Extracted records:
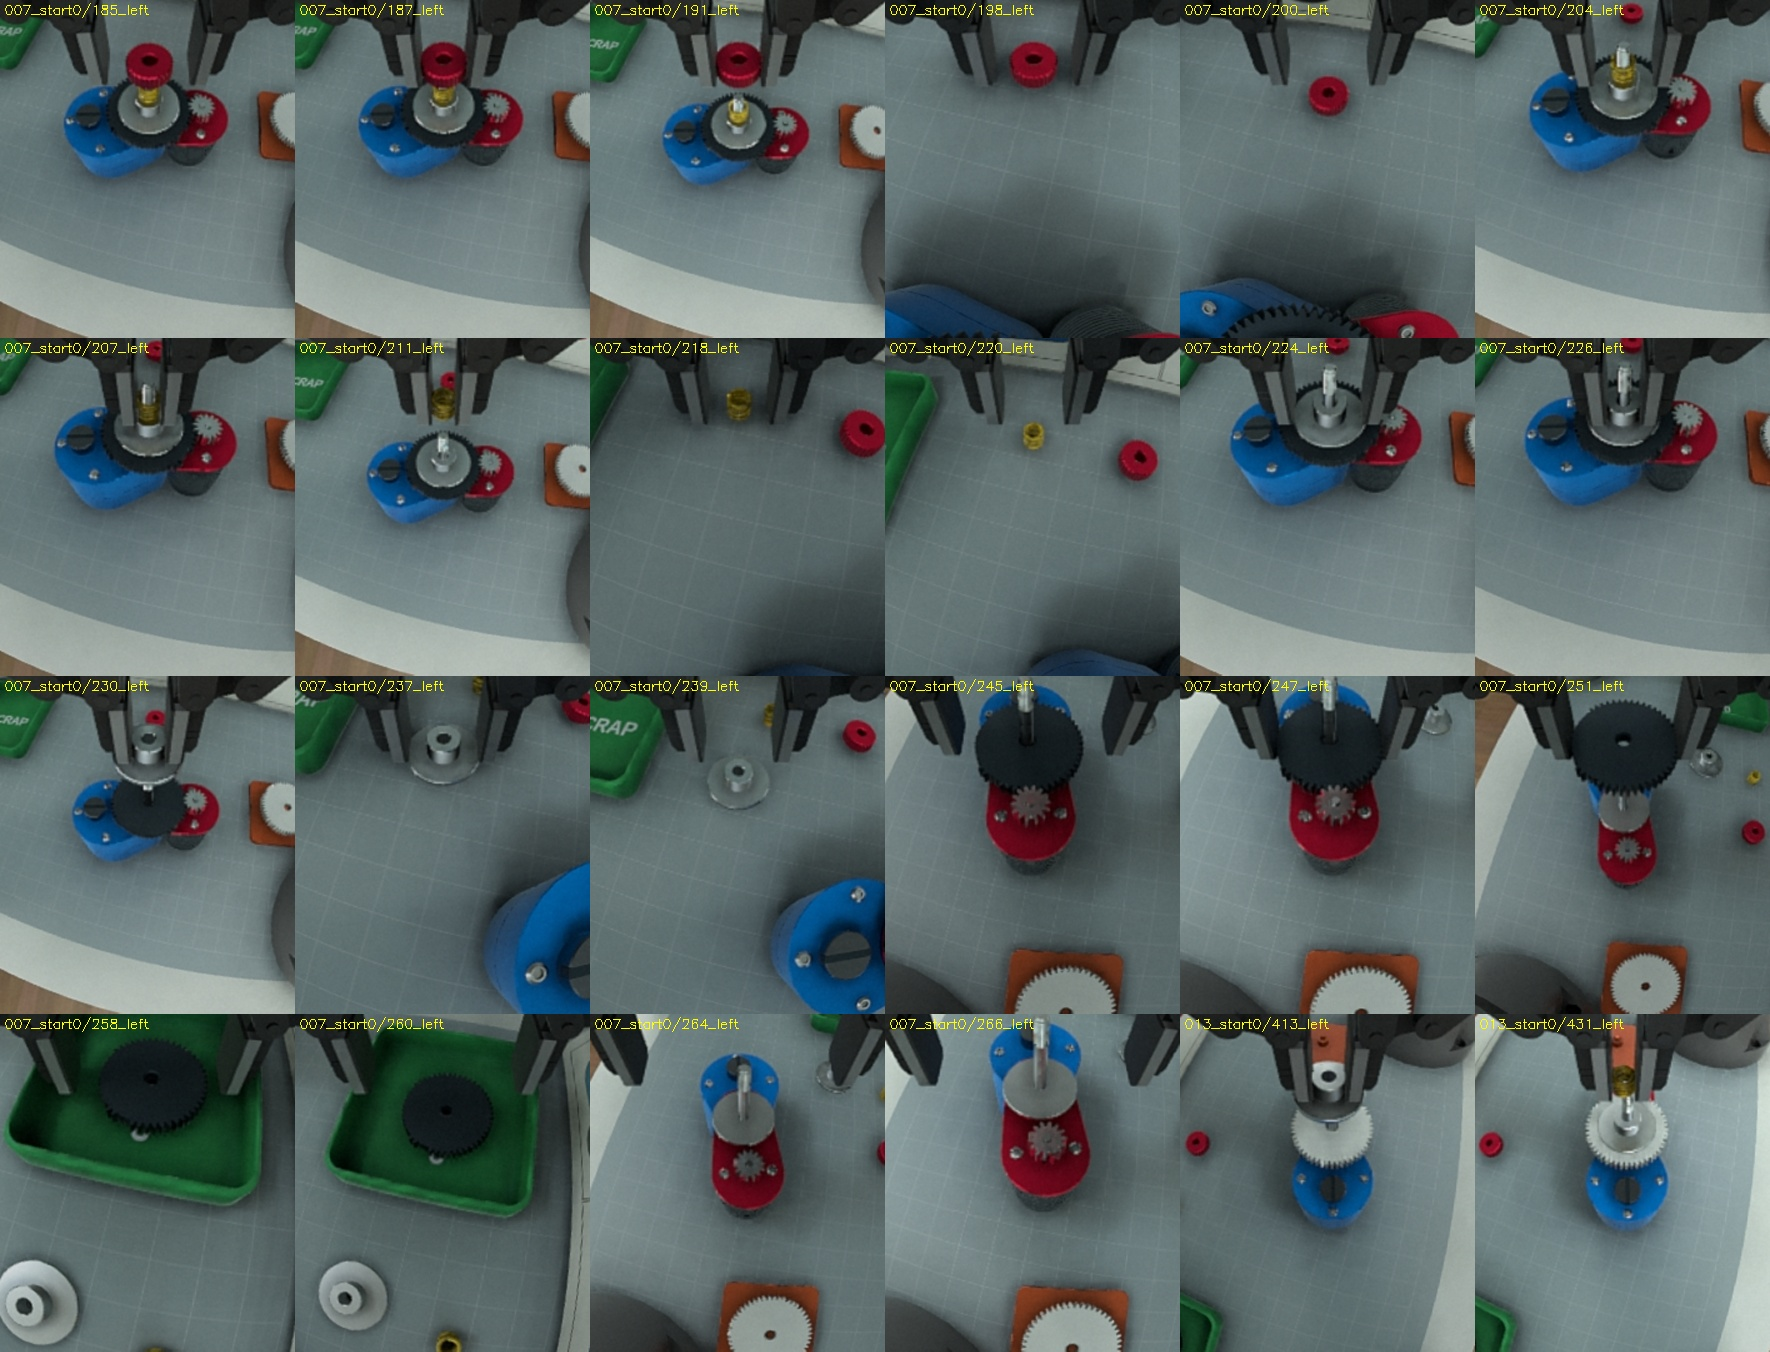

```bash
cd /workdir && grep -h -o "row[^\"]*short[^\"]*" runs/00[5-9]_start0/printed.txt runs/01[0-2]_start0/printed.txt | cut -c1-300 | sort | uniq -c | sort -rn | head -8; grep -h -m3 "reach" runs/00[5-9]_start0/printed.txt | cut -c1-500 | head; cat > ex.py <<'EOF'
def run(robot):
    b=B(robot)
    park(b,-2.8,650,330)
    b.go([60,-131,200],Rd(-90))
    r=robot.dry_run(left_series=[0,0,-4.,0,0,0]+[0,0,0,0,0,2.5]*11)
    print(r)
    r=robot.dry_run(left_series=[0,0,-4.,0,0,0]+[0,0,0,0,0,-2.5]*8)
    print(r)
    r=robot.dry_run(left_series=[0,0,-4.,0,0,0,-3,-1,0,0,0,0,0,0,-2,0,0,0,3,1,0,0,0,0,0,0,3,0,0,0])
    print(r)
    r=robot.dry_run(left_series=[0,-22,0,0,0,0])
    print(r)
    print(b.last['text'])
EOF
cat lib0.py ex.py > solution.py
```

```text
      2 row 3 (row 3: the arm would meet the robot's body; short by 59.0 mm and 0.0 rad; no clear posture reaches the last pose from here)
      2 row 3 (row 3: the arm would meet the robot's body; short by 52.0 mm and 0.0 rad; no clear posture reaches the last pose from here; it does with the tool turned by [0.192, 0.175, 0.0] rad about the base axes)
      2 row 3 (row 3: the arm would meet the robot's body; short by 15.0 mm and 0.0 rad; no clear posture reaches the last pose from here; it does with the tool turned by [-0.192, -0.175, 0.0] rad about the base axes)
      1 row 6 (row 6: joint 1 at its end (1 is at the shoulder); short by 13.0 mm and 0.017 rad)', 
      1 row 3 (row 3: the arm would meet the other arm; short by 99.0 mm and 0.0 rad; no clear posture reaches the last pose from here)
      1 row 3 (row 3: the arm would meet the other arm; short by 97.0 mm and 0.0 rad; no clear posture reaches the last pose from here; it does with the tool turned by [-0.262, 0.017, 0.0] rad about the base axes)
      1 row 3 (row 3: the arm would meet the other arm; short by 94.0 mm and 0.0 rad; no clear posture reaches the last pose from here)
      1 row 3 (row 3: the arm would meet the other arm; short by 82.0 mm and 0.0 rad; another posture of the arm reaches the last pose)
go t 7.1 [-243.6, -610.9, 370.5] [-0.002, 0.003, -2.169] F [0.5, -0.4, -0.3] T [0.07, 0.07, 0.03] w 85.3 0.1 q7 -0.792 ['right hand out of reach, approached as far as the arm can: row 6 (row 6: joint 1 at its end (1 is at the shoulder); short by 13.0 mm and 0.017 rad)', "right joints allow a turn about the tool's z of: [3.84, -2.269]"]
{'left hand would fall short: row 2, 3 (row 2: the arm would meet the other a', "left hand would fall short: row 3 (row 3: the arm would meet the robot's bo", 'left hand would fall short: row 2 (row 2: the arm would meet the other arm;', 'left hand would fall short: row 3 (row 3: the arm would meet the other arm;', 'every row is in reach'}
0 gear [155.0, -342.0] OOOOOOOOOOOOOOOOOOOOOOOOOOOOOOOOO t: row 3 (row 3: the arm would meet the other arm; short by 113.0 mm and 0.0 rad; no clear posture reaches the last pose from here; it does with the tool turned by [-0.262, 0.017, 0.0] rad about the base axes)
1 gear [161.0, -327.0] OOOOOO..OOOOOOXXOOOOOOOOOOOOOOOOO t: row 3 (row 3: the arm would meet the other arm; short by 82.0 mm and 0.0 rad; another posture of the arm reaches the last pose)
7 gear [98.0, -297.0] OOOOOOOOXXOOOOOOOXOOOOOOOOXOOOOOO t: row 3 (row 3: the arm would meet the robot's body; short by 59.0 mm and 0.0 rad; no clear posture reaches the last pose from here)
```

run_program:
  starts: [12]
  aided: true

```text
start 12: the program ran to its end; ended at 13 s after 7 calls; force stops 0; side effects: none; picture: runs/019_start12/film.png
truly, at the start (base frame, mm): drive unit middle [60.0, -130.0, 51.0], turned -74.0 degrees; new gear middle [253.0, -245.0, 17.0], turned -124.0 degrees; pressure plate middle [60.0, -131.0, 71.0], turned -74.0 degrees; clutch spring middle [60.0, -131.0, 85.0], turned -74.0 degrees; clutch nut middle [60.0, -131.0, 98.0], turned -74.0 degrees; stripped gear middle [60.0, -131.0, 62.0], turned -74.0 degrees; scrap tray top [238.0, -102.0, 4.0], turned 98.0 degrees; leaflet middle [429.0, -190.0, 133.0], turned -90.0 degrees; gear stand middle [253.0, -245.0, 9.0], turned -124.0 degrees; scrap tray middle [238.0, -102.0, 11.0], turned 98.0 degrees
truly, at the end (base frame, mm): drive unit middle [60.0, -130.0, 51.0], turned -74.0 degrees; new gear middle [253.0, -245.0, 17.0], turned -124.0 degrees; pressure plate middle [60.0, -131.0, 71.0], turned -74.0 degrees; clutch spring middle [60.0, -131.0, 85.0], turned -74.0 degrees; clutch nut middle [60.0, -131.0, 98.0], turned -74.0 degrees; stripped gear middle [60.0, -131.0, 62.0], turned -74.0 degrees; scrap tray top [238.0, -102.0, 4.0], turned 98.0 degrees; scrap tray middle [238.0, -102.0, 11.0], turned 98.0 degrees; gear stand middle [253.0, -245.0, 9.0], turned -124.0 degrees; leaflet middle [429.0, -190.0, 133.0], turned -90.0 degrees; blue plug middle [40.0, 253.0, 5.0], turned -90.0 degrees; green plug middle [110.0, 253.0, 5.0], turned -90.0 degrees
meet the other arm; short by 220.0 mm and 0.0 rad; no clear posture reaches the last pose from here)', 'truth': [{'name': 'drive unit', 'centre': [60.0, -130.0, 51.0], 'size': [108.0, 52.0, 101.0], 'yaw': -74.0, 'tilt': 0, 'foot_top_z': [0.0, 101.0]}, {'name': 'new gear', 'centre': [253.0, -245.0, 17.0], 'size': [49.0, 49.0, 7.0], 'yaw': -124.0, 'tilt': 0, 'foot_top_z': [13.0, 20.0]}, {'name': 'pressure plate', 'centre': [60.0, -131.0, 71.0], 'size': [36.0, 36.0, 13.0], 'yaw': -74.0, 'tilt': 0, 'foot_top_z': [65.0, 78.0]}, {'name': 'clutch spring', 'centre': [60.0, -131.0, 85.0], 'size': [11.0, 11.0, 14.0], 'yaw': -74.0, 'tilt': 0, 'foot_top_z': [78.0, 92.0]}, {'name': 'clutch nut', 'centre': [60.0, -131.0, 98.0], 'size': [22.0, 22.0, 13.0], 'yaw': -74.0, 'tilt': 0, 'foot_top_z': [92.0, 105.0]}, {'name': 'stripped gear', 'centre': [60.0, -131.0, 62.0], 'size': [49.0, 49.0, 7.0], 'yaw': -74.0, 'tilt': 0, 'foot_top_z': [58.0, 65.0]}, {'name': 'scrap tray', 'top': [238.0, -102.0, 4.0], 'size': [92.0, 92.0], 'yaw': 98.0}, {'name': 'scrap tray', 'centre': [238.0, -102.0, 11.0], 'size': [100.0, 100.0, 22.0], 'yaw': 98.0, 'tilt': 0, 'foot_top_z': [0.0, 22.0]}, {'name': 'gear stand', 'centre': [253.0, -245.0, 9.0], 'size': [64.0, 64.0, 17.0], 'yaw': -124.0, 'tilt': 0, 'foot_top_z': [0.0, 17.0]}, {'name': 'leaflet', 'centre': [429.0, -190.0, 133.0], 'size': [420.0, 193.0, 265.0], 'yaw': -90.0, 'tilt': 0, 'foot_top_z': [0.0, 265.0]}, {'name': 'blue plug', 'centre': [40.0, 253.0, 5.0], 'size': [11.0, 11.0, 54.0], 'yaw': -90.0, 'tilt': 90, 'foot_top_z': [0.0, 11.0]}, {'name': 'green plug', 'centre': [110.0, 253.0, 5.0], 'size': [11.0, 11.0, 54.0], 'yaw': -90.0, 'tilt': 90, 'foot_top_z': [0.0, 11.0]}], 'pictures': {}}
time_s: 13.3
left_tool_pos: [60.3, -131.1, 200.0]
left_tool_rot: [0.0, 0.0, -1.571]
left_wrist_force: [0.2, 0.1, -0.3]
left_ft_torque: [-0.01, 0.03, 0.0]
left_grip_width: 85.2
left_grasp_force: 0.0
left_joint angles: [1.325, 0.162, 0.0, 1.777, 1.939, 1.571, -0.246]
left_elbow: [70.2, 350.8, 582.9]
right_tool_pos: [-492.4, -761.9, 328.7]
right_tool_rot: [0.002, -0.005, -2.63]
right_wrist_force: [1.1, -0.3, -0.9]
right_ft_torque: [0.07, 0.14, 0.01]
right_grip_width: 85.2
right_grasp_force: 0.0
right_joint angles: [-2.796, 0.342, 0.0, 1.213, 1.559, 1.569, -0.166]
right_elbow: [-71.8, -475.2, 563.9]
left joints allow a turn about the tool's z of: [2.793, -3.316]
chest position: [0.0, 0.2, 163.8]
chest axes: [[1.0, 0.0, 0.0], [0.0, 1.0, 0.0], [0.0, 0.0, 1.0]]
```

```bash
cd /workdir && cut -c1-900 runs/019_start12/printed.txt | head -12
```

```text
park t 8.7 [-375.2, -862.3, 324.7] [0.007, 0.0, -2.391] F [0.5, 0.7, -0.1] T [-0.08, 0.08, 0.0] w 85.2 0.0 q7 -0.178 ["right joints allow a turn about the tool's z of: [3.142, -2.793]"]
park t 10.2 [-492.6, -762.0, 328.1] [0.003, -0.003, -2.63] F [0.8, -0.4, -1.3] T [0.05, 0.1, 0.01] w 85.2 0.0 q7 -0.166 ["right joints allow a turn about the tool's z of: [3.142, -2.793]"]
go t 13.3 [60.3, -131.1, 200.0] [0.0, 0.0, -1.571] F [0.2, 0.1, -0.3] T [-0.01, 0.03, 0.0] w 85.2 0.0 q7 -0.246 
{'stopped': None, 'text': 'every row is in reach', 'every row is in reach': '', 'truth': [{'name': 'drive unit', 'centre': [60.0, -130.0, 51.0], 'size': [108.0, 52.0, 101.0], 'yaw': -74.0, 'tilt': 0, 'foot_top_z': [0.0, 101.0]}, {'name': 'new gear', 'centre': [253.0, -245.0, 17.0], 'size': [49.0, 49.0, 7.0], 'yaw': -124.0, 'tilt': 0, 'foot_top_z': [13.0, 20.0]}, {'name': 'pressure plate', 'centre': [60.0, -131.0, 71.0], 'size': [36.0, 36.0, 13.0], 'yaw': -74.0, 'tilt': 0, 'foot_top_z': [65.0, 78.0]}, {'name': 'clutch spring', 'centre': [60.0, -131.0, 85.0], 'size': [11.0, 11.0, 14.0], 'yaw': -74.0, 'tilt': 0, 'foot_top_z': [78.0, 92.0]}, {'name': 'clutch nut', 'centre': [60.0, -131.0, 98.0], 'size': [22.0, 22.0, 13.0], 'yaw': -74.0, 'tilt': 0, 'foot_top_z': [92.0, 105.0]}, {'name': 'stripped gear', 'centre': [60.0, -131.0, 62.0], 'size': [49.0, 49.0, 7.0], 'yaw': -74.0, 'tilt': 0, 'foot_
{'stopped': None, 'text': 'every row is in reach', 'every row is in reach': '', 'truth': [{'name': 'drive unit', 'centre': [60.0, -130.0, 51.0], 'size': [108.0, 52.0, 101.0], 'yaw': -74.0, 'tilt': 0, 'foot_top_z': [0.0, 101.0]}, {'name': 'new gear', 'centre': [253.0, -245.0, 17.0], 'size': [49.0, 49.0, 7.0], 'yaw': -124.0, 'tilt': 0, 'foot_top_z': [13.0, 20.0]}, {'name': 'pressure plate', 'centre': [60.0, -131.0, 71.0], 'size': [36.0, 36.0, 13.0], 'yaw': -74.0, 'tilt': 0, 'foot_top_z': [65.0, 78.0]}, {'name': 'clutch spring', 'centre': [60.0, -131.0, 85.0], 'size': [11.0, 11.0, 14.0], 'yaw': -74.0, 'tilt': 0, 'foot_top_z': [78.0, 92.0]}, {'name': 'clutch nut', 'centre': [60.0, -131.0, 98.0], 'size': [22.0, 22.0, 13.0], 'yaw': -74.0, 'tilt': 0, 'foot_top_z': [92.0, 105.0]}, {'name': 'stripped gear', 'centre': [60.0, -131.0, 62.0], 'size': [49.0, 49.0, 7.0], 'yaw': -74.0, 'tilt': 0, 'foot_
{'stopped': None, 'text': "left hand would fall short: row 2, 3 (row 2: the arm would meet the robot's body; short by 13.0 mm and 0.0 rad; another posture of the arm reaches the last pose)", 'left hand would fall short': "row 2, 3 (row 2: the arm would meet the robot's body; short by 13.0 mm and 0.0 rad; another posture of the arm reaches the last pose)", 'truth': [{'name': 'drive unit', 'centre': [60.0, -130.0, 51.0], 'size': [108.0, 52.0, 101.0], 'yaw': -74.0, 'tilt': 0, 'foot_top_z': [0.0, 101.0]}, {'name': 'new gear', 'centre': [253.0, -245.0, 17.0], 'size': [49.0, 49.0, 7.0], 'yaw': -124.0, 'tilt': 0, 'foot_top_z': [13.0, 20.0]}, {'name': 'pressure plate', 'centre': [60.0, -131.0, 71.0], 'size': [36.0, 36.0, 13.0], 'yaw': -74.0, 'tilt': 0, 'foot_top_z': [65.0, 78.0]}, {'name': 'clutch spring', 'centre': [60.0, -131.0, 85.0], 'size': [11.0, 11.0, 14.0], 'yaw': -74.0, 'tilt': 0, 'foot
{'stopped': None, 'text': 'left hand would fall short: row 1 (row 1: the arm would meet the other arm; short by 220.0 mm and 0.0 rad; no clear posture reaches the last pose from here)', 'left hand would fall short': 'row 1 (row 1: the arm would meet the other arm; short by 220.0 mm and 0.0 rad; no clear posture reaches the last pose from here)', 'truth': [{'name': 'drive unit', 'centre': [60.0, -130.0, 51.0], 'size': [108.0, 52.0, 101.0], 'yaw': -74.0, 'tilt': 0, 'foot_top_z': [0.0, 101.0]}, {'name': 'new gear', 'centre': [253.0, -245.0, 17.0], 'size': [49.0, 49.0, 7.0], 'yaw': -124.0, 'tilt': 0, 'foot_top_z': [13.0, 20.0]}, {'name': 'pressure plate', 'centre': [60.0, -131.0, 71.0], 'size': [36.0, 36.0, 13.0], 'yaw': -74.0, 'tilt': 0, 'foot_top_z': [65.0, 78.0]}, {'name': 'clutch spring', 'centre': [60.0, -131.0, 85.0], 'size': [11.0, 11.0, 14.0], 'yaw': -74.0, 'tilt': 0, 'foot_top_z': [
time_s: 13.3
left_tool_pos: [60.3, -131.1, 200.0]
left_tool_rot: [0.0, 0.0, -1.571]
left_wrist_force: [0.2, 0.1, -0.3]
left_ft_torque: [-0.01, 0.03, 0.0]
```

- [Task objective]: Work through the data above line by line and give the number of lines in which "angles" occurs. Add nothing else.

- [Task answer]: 2